This is a huge problem, and it is NOT confined to dramatic cases like this.
Those without insurance coverage are discriminated against by pharmacies every day.
With insurance your total cost (copay + benefit) will be a whole lot less then your cost without insurance coverage.
And pharmacies and drug companies are unapologetic about this discrimination.
This is yet another reason why passage of significant health care reform is so important.
Under the current system, most insurance is available through employment.
If you lose your job, then chances are that you lose your insurance benefits. Sure, you can buy COBRA benefits for 18 months... if you can afford to pay the much higher premiums without your paycheck.
What a tangled web has been woven in this complex universe of health care. Some people complain that the House bill was 2000 pages. I find it a wonder that they could limit it to 2000 pages.

    Reply    Favorite    Flag as abusive Posted 07:57 PM on 11/09/2009

Yup, those who can least afford it are charged the most.

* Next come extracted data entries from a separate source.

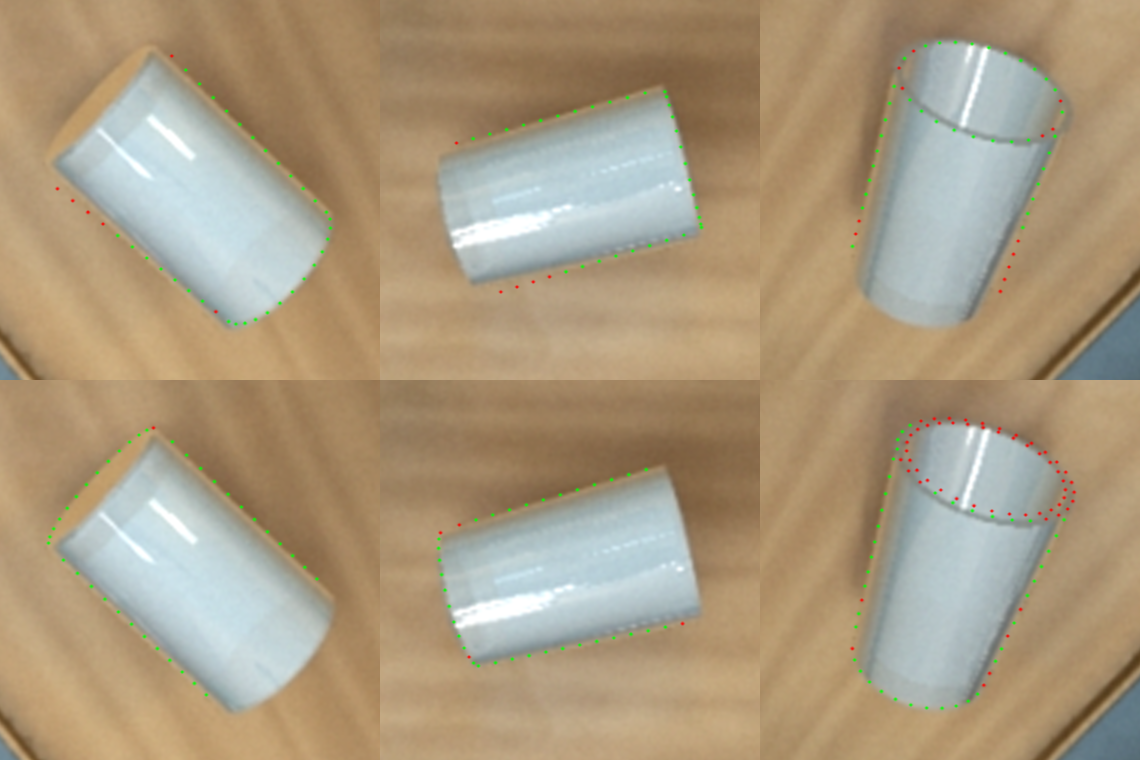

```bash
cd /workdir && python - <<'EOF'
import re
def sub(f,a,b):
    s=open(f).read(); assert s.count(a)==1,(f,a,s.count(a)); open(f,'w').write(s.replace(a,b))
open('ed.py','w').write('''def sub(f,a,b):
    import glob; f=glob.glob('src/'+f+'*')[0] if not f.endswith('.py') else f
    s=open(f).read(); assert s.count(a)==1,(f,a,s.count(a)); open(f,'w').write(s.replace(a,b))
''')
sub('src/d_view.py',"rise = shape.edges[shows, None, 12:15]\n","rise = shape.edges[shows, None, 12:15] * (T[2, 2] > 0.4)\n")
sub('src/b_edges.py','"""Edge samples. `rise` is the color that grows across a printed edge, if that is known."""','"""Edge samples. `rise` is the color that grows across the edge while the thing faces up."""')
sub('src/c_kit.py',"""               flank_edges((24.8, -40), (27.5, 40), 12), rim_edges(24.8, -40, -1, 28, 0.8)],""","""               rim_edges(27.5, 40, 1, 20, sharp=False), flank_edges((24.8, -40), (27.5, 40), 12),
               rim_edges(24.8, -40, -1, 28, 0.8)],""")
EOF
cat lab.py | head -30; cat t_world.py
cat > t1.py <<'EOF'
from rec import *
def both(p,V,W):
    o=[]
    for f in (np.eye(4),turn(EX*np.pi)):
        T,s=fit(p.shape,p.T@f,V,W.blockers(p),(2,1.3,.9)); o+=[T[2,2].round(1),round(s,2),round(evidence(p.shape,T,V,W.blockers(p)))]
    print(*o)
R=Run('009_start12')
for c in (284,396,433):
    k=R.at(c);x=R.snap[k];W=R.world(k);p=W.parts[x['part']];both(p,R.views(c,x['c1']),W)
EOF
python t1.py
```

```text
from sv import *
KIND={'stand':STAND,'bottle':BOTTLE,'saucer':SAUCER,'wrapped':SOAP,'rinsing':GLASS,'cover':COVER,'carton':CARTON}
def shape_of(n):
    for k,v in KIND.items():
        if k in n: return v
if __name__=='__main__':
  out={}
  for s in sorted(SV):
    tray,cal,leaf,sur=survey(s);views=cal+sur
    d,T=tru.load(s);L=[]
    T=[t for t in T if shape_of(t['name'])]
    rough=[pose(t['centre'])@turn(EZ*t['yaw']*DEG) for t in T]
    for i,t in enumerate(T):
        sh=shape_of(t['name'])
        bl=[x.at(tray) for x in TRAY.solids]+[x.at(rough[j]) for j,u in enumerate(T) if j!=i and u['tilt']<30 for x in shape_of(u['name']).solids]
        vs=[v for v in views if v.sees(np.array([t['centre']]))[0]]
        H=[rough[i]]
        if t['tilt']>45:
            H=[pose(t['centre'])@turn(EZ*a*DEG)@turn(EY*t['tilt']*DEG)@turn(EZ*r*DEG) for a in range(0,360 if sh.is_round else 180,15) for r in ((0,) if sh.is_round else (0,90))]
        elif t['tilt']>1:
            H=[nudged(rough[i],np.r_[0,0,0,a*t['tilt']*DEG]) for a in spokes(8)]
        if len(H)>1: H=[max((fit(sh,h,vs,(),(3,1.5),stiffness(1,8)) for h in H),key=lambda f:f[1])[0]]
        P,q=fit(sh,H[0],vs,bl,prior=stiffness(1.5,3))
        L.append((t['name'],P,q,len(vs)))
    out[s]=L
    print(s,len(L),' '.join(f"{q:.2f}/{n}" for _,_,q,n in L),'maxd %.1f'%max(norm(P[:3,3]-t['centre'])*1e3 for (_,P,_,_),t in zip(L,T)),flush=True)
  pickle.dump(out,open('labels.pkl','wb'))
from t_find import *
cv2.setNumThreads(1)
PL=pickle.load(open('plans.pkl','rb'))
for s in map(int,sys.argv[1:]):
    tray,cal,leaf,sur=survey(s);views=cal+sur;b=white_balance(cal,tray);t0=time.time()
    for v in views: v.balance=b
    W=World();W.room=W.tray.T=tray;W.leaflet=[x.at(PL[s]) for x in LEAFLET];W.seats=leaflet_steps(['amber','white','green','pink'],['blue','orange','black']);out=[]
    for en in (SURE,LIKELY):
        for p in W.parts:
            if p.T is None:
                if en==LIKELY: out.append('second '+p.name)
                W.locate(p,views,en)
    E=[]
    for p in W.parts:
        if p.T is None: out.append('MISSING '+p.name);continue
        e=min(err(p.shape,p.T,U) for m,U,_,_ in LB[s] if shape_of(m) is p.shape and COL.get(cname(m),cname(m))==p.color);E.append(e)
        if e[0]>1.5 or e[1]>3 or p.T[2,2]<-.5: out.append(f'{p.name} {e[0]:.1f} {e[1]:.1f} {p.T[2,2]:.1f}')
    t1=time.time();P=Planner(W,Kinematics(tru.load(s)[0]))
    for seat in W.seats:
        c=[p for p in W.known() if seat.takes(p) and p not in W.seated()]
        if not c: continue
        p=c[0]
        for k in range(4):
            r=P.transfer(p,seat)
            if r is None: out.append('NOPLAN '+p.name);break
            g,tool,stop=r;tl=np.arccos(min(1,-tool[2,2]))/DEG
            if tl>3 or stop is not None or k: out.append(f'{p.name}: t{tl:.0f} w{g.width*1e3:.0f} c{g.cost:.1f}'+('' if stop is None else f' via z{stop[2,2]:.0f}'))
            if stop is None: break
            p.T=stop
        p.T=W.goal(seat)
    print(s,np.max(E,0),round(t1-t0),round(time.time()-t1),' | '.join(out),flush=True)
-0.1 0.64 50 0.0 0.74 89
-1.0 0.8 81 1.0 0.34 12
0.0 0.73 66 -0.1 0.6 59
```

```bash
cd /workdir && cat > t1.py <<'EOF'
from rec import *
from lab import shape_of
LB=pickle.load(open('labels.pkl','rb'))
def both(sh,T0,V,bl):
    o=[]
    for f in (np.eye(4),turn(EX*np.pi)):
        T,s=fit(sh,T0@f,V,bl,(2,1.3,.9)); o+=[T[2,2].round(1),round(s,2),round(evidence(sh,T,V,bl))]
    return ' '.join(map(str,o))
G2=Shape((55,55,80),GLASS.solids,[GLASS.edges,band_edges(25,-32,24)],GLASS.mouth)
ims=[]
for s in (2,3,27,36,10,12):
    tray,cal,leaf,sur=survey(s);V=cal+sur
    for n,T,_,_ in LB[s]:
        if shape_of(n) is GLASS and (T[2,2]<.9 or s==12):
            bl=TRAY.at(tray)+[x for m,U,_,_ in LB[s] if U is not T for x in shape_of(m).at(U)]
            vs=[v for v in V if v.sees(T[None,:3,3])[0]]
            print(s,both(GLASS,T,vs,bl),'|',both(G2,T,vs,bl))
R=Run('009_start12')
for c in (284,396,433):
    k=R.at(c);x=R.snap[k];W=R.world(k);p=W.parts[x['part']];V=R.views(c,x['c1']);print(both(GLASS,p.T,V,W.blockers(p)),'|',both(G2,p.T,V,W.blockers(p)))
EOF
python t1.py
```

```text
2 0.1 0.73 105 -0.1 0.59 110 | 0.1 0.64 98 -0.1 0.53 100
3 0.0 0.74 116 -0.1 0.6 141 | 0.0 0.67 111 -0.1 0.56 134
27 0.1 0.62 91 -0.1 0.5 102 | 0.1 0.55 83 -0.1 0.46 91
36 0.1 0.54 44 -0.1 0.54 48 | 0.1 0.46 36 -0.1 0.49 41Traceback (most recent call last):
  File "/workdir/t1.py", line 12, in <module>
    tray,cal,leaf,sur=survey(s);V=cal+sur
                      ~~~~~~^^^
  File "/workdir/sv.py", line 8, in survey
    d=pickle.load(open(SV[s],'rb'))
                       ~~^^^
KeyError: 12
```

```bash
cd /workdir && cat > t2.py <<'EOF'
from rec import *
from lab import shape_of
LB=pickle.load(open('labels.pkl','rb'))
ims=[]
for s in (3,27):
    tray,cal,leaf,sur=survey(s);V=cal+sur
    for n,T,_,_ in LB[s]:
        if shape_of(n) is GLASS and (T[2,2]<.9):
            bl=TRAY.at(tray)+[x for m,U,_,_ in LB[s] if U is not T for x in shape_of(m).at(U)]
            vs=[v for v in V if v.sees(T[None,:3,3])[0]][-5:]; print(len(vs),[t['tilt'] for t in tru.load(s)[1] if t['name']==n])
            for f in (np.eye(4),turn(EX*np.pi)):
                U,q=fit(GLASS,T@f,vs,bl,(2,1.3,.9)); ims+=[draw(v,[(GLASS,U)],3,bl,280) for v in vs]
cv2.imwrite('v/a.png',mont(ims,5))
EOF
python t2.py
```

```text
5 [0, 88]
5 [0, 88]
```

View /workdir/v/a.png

    Reply    Favorite    Flag as abusive Posted 07:00 PM on 11/09/2009

{{The providers of care and big pharma have to be addressed as well as insurance. Doctors are way overpaid and part and parcel the reason why health care costs are so high, of marginal quality, and difficult to get}]

that is so NOT true. The doctors fees are always cut down so they have to see more patients and do more surgeries. There is an imbalance in what they should be paid and what they are paid. On the other hand, the hospital fees are not cut down. The insurance and hospitals have big lobbies and are part of increasing costs.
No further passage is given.